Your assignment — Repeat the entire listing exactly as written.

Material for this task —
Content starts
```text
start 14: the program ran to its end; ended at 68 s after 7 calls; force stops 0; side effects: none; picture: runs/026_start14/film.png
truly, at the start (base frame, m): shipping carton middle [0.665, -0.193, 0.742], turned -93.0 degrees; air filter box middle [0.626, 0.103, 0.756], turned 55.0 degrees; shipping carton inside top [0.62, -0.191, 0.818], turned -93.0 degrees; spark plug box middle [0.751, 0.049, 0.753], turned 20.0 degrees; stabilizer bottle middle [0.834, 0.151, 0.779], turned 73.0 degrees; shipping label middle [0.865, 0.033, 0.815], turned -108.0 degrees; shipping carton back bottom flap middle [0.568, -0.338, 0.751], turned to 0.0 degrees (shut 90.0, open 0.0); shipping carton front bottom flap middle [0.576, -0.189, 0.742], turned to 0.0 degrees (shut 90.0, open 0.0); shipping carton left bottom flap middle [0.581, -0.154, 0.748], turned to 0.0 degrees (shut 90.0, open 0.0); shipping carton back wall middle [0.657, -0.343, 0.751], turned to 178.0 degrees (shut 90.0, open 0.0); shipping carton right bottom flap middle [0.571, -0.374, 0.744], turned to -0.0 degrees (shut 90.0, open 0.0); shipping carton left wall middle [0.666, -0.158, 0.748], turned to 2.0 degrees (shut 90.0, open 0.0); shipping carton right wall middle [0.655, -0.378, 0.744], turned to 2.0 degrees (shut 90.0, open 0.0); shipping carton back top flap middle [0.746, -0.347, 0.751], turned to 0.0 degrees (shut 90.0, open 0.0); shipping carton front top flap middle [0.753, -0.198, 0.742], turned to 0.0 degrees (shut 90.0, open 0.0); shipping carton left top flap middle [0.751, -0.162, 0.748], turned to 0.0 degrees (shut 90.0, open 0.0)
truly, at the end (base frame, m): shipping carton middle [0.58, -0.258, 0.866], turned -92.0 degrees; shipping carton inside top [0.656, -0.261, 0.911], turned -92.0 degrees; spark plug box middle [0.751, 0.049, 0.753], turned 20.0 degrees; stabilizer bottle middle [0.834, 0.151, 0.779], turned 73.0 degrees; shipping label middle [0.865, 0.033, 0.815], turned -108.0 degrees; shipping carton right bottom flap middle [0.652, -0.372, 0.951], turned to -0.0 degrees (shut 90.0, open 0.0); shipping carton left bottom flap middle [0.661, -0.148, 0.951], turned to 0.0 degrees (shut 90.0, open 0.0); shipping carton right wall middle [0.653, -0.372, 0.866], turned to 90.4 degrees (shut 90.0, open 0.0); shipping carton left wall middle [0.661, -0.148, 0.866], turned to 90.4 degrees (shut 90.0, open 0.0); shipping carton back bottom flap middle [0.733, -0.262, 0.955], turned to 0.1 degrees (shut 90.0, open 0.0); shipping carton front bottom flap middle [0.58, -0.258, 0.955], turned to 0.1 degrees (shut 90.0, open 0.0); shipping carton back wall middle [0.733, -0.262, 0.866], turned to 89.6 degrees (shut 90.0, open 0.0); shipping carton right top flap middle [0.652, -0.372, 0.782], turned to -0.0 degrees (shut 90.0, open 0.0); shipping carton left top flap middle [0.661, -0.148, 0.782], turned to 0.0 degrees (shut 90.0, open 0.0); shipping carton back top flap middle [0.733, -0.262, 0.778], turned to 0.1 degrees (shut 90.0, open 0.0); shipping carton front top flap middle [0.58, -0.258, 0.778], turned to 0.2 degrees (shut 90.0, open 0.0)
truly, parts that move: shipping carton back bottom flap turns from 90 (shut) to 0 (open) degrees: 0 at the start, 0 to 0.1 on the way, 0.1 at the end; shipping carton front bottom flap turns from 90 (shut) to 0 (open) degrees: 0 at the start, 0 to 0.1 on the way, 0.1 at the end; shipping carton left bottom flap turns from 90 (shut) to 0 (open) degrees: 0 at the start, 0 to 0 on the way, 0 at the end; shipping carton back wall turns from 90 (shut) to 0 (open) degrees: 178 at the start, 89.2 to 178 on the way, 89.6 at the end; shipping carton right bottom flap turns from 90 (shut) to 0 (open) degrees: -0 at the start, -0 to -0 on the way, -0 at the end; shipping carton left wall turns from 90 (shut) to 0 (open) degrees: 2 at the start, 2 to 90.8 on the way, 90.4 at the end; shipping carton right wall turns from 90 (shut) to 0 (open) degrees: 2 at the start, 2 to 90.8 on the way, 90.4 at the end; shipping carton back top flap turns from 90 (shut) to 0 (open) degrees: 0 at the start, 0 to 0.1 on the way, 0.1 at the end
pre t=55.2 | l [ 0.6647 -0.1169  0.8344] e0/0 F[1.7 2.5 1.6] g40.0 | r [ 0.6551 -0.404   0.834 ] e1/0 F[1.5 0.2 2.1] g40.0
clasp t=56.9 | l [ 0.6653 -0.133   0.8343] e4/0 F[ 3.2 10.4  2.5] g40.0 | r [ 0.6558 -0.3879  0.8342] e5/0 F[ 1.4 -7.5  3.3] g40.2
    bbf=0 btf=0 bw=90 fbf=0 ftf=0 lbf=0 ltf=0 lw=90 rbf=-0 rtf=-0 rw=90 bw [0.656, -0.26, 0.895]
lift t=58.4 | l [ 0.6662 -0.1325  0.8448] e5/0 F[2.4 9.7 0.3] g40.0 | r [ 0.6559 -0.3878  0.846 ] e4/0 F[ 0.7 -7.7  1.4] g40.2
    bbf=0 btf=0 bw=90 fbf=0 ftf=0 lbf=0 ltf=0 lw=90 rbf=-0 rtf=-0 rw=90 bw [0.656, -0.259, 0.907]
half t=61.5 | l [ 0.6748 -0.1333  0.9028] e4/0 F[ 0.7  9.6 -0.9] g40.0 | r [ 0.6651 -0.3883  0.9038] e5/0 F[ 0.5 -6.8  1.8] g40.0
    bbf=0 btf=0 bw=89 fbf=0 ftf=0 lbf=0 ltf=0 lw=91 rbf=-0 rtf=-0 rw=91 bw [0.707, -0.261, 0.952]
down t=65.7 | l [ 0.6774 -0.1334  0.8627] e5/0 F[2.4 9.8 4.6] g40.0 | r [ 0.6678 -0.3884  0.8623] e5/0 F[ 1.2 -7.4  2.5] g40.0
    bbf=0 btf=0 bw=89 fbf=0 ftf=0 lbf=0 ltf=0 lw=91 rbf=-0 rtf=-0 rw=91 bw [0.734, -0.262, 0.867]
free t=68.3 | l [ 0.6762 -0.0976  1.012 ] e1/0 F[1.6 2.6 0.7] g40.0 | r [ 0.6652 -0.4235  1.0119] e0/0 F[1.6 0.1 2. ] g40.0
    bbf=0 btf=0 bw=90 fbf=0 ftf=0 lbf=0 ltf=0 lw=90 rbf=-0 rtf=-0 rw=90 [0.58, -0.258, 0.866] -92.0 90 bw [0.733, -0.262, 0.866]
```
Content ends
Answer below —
```text
start 14: the program ran to its end; ended at 68 s after 7 calls; force stops 0; side effects: none; picture: runs/026_start14/film.png
truly, at the start (base frame, m): shipping carton middle [0.665, -0.193, 0.742], turned -93.0 degrees; air filter box middle [0.626, 0.103, 0.756], turned 55.0 degrees; shipping carton inside top [0.62, -0.191, 0.818], turned -93.0 degrees; spark plug box middle [0.751, 0.049, 0.753], turned 20.0 degrees; stabilizer bottle middle [0.834, 0.151, 0.779], turned 73.0 degrees; shipping label middle [0.865, 0.033, 0.815], turned -108.0 degrees; shipping carton back bottom flap middle [0.568, -0.338, 0.751], turned to 0.0 degrees (shut 90.0, open 0.0); shipping carton front bottom flap middle [0.576, -0.189, 0.742], turned to 0.0 degrees (shut 90.0, open 0.0); shipping carton left bottom flap middle [0.581, -0.154, 0.748], turned to 0.0 degrees (shut 90.0, open 0.0); shipping carton back wall middle [0.657, -0.343, 0.751], turned to 178.0 degrees (shut 90.0, open 0.0); shipping carton right bottom flap middle [0.571, -0.374, 0.744], turned to -0.0 degrees (shut 90.0, open 0.0); shipping carton left wall middle [0.666, -0.158, 0.748], turned to 2.0 degrees (shut 90.0, open 0.0); shipping carton right wall middle [0.655, -0.378, 0.744], turned to 2.0 degrees (shut 90.0, open 0.0); shipping carton back top flap middle [0.746, -0.347, 0.751], turned to 0.0 degrees (shut 90.0, open 0.0); shipping carton front top flap middle [0.753, -0.198, 0.742], turned to 0.0 degrees (shut 90.0, open 0.0); shipping carton left top flap middle [0.751, -0.162, 0.748], turned to 0.0 degrees (shut 90.0, open 0.0)
truly, at the end (base frame, m): shipping carton middle [0.58, -0.258, 0.866], turned -92.0 degrees; shipping carton inside top [0.656, -0.261, 0.911], turned -92.0 degrees; spark plug box middle [0.751, 0.049, 0.753], turned 20.0 degrees; stabilizer bottle middle [0.834, 0.151, 0.779], turned 73.0 degrees; shipping label middle [0.865, 0.033, 0.815], turned -108.0 degrees; shipping carton right bottom flap middle [0.652, -0.372, 0.951], turned to -0.0 degrees (shut 90.0, open 0.0); shipping carton left bottom flap middle [0.661, -0.148, 0.951], turned to 0.0 degrees (shut 90.0, open 0.0); shipping carton right wall middle [0.653, -0.372, 0.866], turned to 90.4 degrees (shut 90.0, open 0.0); shipping carton left wall middle [0.661, -0.148, 0.866], turned to 90.4 degrees (shut 90.0, open 0.0); shipping carton back bottom flap middle [0.733, -0.262, 0.955], turned to 0.1 degrees (shut 90.0, open 0.0); shipping carton front bottom flap middle [0.58, -0.258, 0.955], turned to 0.1 degrees (shut 90.0, open 0.0); shipping carton back wall middle [0.733, -0.262, 0.866], turned to 89.6 degrees (shut 90.0, open 0.0); shipping carton right top flap middle [0.652, -0.372, 0.782], turned to -0.0 degrees (shut 90.0, open 0.0); shipping carton left top flap middle [0.661, -0.148, 0.782], turned to 0.0 degrees (shut 90.0, open 0.0); shipping carton back top flap middle [0.733, -0.262, 0.778], turned to 0.1 degrees (shut 90.0, open 0.0); shipping carton front top flap middle [0.58, -0.258, 0.778], turned to 0.2 degrees (shut 90.0, open 0.0)
truly, parts that move: shipping carton back bottom flap turns from 90 (shut) to 0 (open) degrees: 0 at the start, 0 to 0.1 on the way, 0.1 at the end; shipping carton front bottom flap turns from 90 (shut) to 0 (open) degrees: 0 at the start, 0 to 0.1 on the way, 0.1 at the end; shipping carton left bottom flap turns from 90 (shut) to 0 (open) degrees: 0 at the start, 0 to 0 on the way, 0 at the end; shipping carton back wall turns from 90 (shut) to 0 (open) degrees: 178 at the start, 89.2 to 178 on the way, 89.6 at the end; shipping carton right bottom flap turns from 90 (shut) to 0 (open) degrees: -0 at the start, -0 to -0 on the way, -0 at the end; shipping carton left wall turns from 90 (shut) to 0 (open) degrees: 2 at the start, 2 to 90.8 on the way, 90.4 at the end; shipping carton right wall turns from 90 (shut) to 0 (open) degrees: 2 at the start, 2 to 90.8 on the way, 90.4 at the end; shipping carton back top flap turns from 90 (shut) to 0 (open) degrees: 0 at the start, 0 to 0.1 on the way, 0.1 at the end
pre t=55.2 | l [ 0.6647 -0.1169  0.8344] e0/0 F[1.7 2.5 1.6] g40.0 | r [ 0.6551 -0.404   0.834 ] e1/0 F[1.5 0.2 2.1] g40.0
clasp t=56.9 | l [ 0.6653 -0.133   0.8343] e4/0 F[ 3.2 10.4  2.5] g40.0 | r [ 0.6558 -0.3879  0.8342] e5/0 F[ 1.4 -7.5  3.3] g40.2
    bbf=0 btf=0 bw=90 fbf=0 ftf=0 lbf=0 ltf=0 lw=90 rbf=-0 rtf=-0 rw=90 bw [0.656, -0.26, 0.895]
lift t=58.4 | l [ 0.6662 -0.1325  0.8448] e5/0 F[2.4 9.7 0.3] g40.0 | r [ 0.6559 -0.3878  0.846 ] e4/0 F[ 0.7 -7.7  1.4] g40.2
    bbf=0 btf=0 bw=90 fbf=0 ftf=0 lbf=0 ltf=0 lw=90 rbf=-0 rtf=-0 rw=90 bw [0.656, -0.259, 0.907]
half t=61.5 | l [ 0.6748 -0.1333  0.9028] e4/0 F[ 0.7  9.6 -0.9] g40.0 | r [ 0.6651 -0.3883  0.9038] e5/0 F[ 0.5 -6.8  1.8] g40.0
    bbf=0 btf=0 bw=89 fbf=0 ftf=0 lbf=0 ltf=0 lw=91 rbf=-0 rtf=-0 rw=91 bw [0.707, -0.261, 0.952]
down t=65.7 | l [ 0.6774 -0.1334  0.8627] e5/0 F[2.4 9.8 4.6] g40.0 | r [ 0.6678 -0.3884  0.8623] e5/0 F[ 1.2 -7.4  2.5] g40.0
    bbf=0 btf=0 bw=89 fbf=0 ftf=0 lbf=0 ltf=0 lw=91 rbf=-0 rtf=-0 rw=91 bw [0.734, -0.262, 0.867]
free t=68.3 | l [ 0.6762 -0.0976  1.012 ] e1/0 F[1.6 2.6 0.7] g40.0 | r [ 0.6652 -0.4235  1.0119] e0/0 F[1.6 0.1 2. ] g40.0
    bbf=0 btf=0 bw=90 fbf=0 ftf=0 lbf=0 ltf=0 lw=90 rbf=-0 rtf=-0 rw=90 [0.58, -0.258, 0.866] -92.0 90 bw [0.733, -0.262, 0.866]
```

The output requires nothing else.